Хотя еще ничего не случилось, внутри была зима. А человек, что сидел рядом, казался до ужаса чужим. Словно между нами вдруг выросла стена изо льда. Кусочки льда застряли где-то в горле, и мне было тяжело дышать, однако, я терпела. Все вокруг было в огне, как будто люди еще ничего не чувствовали. Джаз-бэнд играл оглушительно, музыканты сжигали себя дотла. А танцевать не хотелось. Все вокруг такие чужие и далекие - разве можно с ними танцевать? Разве может быть страсть между мной и этим ледяным мужчиной? Все умерло безвозвратно, и пусть это случилось всего за один вечер, но это так.
Все веселье 30-х было прикрыто каким-то траурным, кружевным вуалем - того и гляди порвется. Повсюду блеск золота, огни, музыка. Женщины самые элегантные, на высоких каблуках, в вечерних платьях с красными, хищными ртами. Глаза блестят, ни то от вина и страсти, ни то от алчности: любви к деньгам и дорогим вещам. Мужчине достаточно щелкнуть пальцами, чтобы роскошный автомобиль встал у входа. И тогда выбирай любую из красавиц и увози вдаль ярко освещенных улиц. Бродвей, Нью-Йорк… Яркая, прекрасная Америка, которая не знает сна и покоя. Только мюзиклы, танцы, джаз, великие артисты…

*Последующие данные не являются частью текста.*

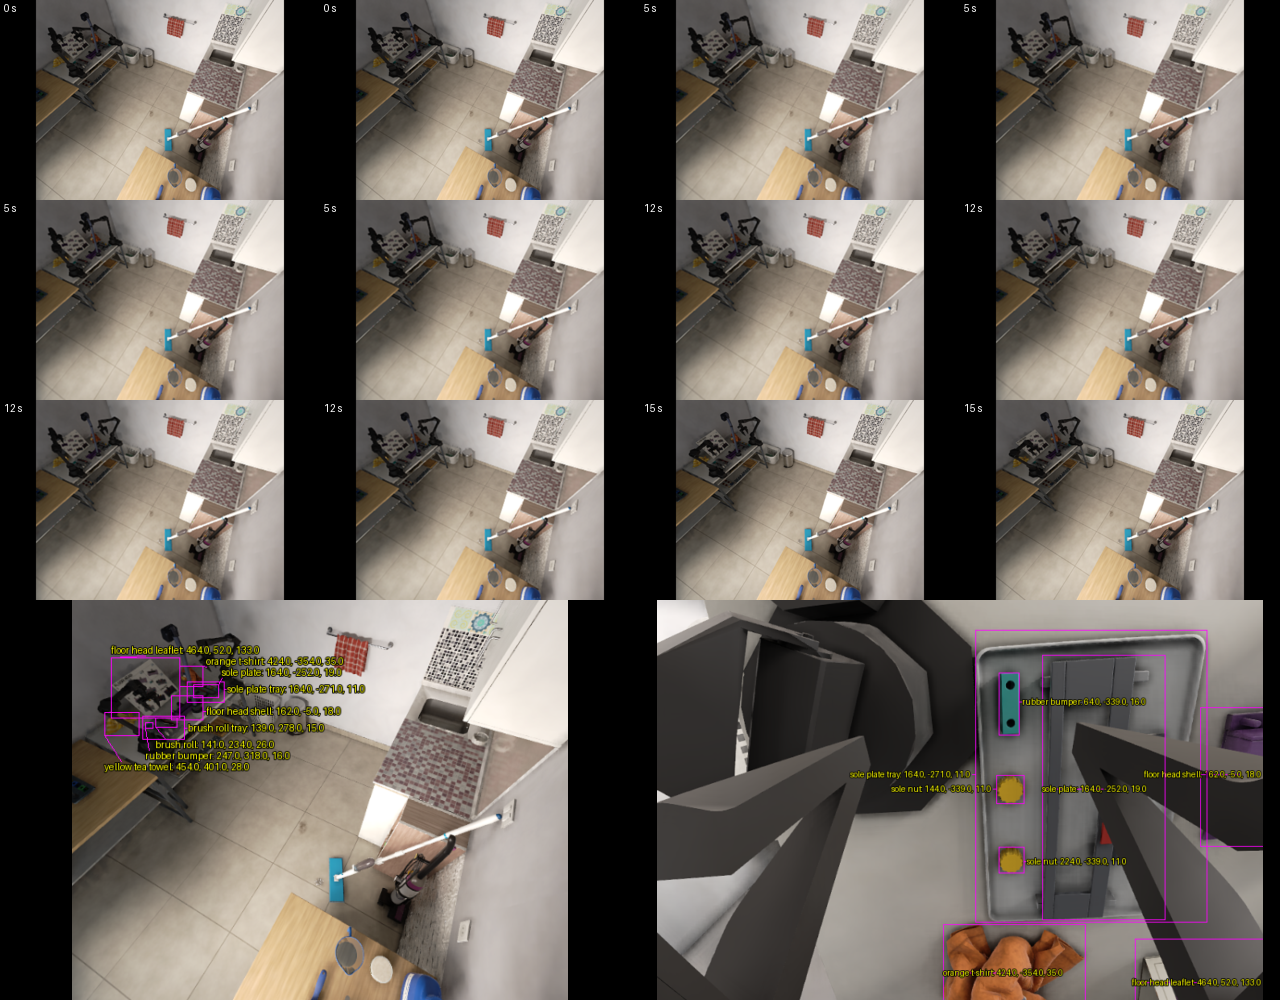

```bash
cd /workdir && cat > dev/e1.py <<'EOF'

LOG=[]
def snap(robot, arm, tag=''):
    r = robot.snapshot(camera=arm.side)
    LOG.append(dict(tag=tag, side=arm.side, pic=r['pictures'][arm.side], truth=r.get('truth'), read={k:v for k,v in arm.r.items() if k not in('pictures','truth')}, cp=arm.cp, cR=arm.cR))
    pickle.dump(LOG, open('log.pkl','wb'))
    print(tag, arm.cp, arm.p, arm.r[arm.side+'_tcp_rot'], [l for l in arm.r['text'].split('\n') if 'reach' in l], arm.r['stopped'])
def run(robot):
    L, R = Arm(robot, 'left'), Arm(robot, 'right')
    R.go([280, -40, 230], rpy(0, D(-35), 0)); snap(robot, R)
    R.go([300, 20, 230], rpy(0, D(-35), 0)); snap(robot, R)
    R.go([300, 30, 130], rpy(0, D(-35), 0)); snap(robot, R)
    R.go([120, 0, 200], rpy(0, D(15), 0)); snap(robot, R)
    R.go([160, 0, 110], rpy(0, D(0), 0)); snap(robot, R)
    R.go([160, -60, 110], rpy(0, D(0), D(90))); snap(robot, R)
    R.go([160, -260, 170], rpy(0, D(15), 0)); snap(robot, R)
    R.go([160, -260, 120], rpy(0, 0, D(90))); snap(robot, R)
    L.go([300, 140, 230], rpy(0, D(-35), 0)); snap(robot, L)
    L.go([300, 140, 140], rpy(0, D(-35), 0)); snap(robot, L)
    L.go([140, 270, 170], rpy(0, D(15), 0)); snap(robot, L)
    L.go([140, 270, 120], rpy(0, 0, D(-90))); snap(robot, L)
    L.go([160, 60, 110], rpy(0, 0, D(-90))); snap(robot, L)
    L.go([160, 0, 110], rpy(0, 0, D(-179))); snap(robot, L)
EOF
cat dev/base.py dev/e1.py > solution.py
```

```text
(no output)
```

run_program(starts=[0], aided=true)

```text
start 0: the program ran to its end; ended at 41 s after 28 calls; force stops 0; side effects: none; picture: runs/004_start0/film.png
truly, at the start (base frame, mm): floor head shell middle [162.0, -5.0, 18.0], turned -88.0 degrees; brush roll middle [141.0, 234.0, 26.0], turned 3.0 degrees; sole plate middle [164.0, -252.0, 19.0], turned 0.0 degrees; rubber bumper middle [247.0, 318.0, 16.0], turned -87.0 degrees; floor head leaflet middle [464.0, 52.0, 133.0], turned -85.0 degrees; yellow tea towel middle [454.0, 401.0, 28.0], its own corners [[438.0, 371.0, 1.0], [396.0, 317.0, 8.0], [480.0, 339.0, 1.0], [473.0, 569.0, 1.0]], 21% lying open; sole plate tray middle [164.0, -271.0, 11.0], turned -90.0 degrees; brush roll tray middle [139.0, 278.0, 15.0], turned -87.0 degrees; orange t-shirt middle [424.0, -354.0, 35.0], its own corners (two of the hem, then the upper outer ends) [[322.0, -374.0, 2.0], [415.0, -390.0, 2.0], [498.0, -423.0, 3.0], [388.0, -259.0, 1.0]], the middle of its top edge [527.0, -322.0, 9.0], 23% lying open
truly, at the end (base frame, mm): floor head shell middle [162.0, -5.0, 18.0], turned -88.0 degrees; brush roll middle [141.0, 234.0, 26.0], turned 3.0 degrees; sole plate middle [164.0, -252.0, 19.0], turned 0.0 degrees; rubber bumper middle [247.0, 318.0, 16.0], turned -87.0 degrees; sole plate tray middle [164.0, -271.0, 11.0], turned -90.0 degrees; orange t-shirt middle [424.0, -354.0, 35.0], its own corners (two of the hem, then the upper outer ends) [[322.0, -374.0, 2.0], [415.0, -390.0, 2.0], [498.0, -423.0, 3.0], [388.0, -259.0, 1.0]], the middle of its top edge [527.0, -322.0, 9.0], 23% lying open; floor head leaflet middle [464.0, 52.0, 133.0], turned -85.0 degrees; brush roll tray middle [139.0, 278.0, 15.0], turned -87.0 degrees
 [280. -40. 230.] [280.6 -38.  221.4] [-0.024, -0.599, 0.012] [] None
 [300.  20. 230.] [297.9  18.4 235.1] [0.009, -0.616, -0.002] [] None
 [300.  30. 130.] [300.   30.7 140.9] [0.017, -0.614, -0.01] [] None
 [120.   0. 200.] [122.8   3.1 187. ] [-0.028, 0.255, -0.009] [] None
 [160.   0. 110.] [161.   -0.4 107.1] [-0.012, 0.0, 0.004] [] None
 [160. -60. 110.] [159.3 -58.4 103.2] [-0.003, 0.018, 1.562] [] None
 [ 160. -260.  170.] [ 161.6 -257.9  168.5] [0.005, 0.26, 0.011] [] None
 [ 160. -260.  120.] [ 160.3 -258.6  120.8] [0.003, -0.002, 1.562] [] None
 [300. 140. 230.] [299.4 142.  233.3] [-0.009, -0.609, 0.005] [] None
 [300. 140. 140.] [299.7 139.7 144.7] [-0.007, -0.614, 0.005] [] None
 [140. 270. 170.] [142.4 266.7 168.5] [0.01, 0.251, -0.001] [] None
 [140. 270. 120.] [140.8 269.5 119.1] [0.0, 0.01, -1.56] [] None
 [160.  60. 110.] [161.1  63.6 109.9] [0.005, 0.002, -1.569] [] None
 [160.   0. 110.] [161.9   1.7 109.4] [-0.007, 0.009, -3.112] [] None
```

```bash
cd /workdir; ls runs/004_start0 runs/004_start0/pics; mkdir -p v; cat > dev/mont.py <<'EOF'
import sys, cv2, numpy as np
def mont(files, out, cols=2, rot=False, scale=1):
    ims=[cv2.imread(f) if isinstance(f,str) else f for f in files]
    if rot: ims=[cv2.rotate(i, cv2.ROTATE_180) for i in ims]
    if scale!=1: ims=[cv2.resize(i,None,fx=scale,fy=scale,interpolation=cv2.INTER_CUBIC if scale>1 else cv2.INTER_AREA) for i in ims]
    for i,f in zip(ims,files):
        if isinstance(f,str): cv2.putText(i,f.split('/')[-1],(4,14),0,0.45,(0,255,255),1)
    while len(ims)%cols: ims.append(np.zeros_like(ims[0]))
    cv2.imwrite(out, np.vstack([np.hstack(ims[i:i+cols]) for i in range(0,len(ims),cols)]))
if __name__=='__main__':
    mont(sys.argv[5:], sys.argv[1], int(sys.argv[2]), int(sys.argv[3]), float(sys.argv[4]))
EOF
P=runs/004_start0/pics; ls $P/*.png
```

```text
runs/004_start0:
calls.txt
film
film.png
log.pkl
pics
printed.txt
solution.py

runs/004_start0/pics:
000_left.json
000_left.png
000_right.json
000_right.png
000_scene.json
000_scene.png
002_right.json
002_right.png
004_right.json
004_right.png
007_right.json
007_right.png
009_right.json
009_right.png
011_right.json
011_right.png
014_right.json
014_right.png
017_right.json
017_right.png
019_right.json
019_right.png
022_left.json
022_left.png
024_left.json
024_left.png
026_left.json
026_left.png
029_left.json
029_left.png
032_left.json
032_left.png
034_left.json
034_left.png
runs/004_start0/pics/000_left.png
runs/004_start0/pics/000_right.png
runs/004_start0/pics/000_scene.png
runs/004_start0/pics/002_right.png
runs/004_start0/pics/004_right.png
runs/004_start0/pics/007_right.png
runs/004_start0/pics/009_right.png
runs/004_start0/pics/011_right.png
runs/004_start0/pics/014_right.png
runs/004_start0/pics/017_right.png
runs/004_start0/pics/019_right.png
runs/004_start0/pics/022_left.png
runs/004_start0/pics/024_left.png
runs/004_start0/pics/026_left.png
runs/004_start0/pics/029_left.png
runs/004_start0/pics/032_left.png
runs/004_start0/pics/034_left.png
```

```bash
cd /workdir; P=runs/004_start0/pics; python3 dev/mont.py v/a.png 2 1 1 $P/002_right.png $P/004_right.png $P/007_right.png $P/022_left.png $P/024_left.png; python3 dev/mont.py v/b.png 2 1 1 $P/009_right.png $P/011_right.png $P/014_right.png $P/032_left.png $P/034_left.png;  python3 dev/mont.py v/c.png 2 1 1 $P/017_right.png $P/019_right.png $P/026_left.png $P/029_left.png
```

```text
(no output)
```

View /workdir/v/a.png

Я любила такую жизнь. Она затягивает, заставляет забыться, плыть по течению, не страдать… Здесь было место только для радости. Бесконечные рестораны, театры, концерты… И любовь, страсть… Злость тоже есть, но она, как вспышка. Поднимаешься из-за стола и бьешь спутника по лицу, наотмашь. Немного слез, лучше, чтобы они только в глазах стояли, не более, выбегаешь из ресторана. Каблуки цокают по мостовой, а он следом, догоняет, целует - мир. Да, это сцена из дешевого фильма. Что с того? Она воплощает всю нашу жизнь. Красота и ханжество. Не одного настоящего чувства. Актеры в кино плачут реалистичней, чем мы, обычные люди. А смех? Думаете, это радость? Нет, это всеобщая истерия. Раньше я этого не замечала. Мной управляла, какая-то невидимая сила, сила толпы, пьянства, безудержного веселья, дешевого искусства и ненастоящей любви. А теперь я словно прозрела. Что-то порвалось. Все внутри окаменело. Может, я выпила слишком много вина? А, может, мало? Не знаю, не важно. Важно, что я не люблю больше этих людей. Даже джаз сегодня, мне кажется, каким-то чужим, поддельным. Так не играют настоящее африканцы, вы не умеете играть, как они. Вы не джаз-бэнд, вы оркестр неудачников.
Он привлекает меня к себе, хочет обнять, но я отстраняюсь. Как холодно! Когда он прикасается ко мне, ледяные шипы рвут мою плоть, мне больно, я начинаю злиться и как-то судорожно отталкиваю его от себя. Он смеется, все вокруг смеются, они не верят в серьезность моих чувств, думают, что я опять играю, как делала это миллион раз подряд. Но нет, мне не смешно, я не шучу и не жду поцелуев. Я хочу зарыдать. Я не боюсь испортить макияж и не намекаю на слезы лишь влагой где-то внутри глаз.
Скорее, автомобиль! Посадить (затолкать) меня в его теплое нутро. Но я сопротивляюсь, бегу, отталкиваю скаливших пасти зверей. Я знаю, что скоро будет война. Вот, она уже почти что объявлена. Весь мир потонет в крови, но станет честней. И этого человека, что обхватил мою талию своими грязными руками, не будет. Не будет не потому, что я желаю ему смерти, а потому что такие не выживают на войне. Он ведь не знает крови, он не сможет взять оружие в руки. Сейчас я улыбаюсь искренне, я улыбаюсь гордо и торжественно в его тупой оскал. Война всех рассудит, останутся ужасные подлецы и великие герои и все. Никаких зевак, сынков богатеньких родителей, прекрасных дам, продающих свое тело. А, может быть, и меня не будет. Но сейчас это не важно. Скоро война.